Teach for Palestine is an after school program run by volunteers that provides free English classes to all of Nablus’s children using the same approach to language learning as Pioneers.
Here’s what the students have to say about the programme:
“Everybody wins. International volunteers get the chance to learn about Palestine and the life here first hand and the children get great, passionate teachers. In a place where cultural exchange is practically zero, the children don’t just learn English, they get to know other cultures, often for the first time.
They are exposed to different ideas and perspectives. Our classes are full and these children come voluntarily every single day. They coming because they feel they’re learning something that will benefit them and they love it.”
TFP is now on its second year and Khalaf hopes to expand it to other cities in the West Bank.
“I want our children to be able to communicate with the world.

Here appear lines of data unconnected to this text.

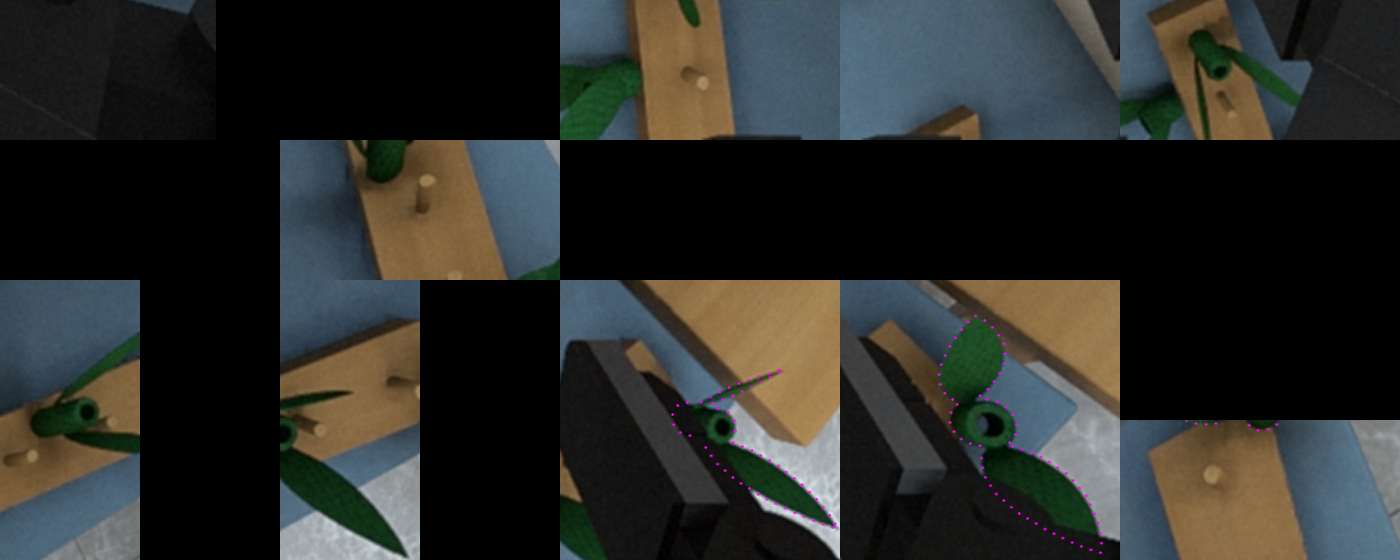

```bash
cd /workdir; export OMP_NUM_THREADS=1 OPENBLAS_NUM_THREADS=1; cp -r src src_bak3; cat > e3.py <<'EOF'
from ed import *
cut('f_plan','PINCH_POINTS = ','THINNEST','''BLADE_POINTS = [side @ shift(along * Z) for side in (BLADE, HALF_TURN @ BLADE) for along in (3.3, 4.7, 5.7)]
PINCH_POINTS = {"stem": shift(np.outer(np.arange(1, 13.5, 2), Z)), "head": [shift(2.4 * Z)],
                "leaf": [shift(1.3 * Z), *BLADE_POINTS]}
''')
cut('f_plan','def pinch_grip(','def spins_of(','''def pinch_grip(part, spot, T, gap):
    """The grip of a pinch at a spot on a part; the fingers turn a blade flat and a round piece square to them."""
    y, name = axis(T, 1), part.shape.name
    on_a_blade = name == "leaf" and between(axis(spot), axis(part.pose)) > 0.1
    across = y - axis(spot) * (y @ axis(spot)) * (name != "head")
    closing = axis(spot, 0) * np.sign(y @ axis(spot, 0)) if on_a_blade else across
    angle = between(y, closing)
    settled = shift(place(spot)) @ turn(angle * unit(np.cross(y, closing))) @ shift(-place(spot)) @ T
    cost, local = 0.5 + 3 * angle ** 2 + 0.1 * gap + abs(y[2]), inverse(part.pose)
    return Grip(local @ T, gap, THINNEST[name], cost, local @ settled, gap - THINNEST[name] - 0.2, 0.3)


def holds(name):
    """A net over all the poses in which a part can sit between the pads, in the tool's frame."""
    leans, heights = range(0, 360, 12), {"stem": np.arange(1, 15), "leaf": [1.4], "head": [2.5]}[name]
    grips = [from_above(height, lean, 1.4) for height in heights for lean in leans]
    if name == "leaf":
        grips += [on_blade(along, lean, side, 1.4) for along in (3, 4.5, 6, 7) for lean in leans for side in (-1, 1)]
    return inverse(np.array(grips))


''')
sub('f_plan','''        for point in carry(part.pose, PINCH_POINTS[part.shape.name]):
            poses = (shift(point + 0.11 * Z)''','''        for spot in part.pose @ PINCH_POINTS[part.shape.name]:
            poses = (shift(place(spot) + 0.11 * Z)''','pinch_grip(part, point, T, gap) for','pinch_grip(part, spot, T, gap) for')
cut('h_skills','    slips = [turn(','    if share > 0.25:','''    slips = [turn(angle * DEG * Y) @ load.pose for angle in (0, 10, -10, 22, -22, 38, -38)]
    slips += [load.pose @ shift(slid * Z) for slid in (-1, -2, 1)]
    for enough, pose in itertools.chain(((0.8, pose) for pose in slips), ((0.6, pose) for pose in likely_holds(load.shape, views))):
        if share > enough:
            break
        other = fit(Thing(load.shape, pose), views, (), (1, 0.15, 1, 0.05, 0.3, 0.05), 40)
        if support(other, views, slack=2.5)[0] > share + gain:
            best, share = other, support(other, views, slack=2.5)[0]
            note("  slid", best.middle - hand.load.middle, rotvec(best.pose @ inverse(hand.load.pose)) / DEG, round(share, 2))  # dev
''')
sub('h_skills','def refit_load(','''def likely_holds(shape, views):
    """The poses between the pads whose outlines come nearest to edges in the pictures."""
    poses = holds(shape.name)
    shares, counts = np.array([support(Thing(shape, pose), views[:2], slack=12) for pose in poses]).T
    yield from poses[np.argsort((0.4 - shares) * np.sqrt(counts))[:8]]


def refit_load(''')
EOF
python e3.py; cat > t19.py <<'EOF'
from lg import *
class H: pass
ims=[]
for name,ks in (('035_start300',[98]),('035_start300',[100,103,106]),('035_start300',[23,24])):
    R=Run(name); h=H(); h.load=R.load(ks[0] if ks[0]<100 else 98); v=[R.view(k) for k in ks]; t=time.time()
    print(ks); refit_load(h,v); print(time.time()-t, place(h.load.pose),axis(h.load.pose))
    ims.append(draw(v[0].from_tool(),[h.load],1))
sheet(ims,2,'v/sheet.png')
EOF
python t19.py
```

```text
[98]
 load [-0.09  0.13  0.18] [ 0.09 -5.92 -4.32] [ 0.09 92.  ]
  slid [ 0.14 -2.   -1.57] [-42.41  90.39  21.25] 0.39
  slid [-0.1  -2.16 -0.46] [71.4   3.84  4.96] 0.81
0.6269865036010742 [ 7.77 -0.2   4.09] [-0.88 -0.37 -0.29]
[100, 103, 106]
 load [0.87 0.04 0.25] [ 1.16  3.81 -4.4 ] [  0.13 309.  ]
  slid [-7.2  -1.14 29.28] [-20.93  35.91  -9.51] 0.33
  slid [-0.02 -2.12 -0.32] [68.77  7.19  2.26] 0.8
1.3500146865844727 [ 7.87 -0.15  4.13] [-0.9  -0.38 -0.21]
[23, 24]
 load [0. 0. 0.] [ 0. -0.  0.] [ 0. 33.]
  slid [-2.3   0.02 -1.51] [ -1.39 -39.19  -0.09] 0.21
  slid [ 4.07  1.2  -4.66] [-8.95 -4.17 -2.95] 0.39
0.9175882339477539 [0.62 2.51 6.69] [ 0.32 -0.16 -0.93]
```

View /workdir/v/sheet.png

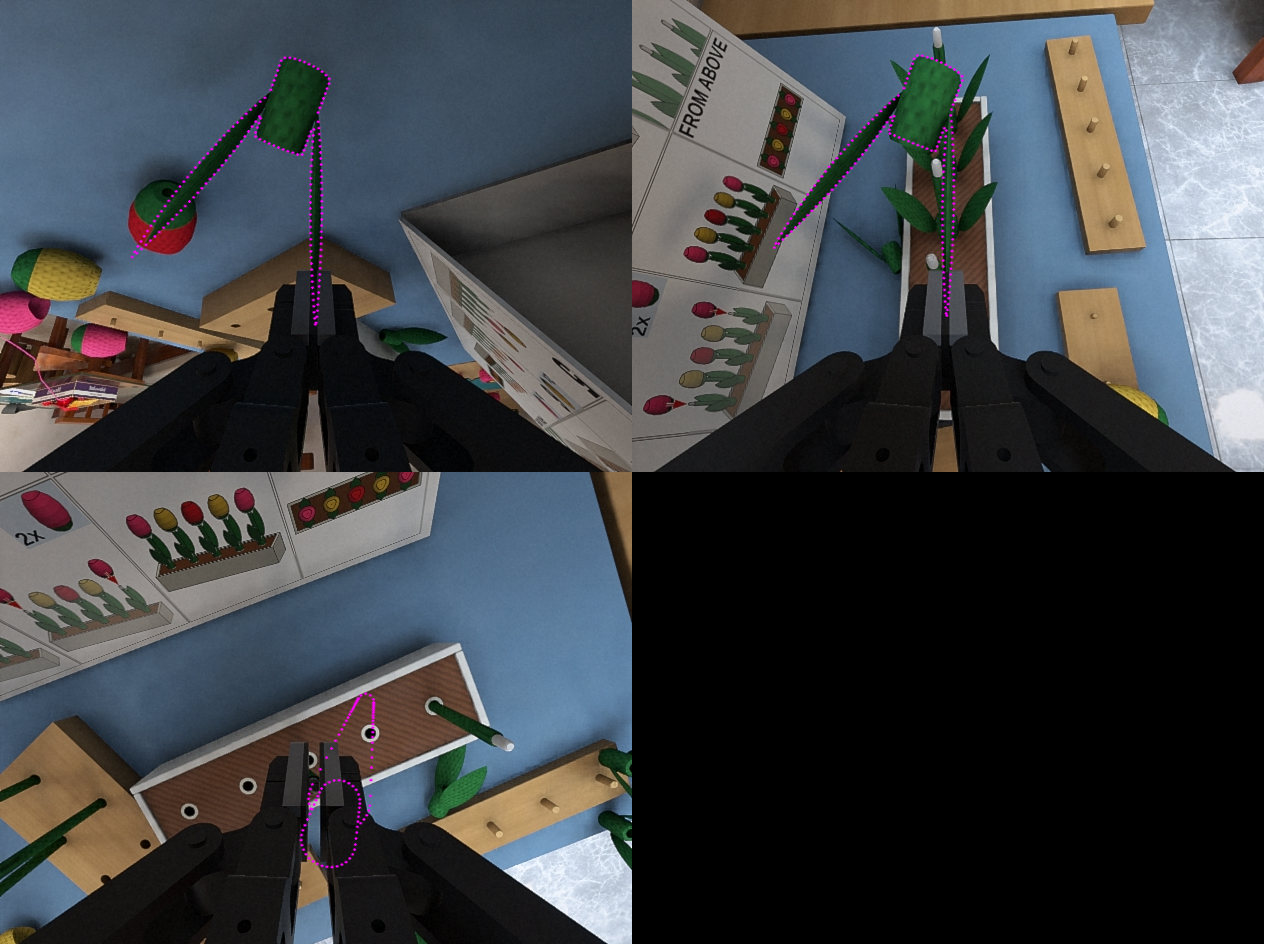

To communicate their feelings, their problems, their point of view of what’s going on here and be part of a solution for our country. Our dream is to give our children a solid education that will open doors for them while still instilling in them a sense of social awareness and a love for their country.
I believe that the youth is the starting point to any kind of change in our society, economic or social. If we are able to teach them how to think; teach them values, the ability to adhere to law and, especially, discipline - that’s a first step in overcoming a lot of the problems that we see in our streets.”
Through dynamic education programs such as Teach for Palestine, amazing women like Khalaf help to make our world a more hopeful place for today’s youth.
Twenty-nine-year-old communications professional and blogger Sara Refai has a Masters Degree in Social Psychology, and has worked with political analysis companies, conflict resolution organisations, and PR agencies over the last six years. As part of the Lebanese diaspora, she has lived in both the Middle East and the West, where she's studied and learned about different cultures and how they evolve. In 2010, she went to Palestine to teach English.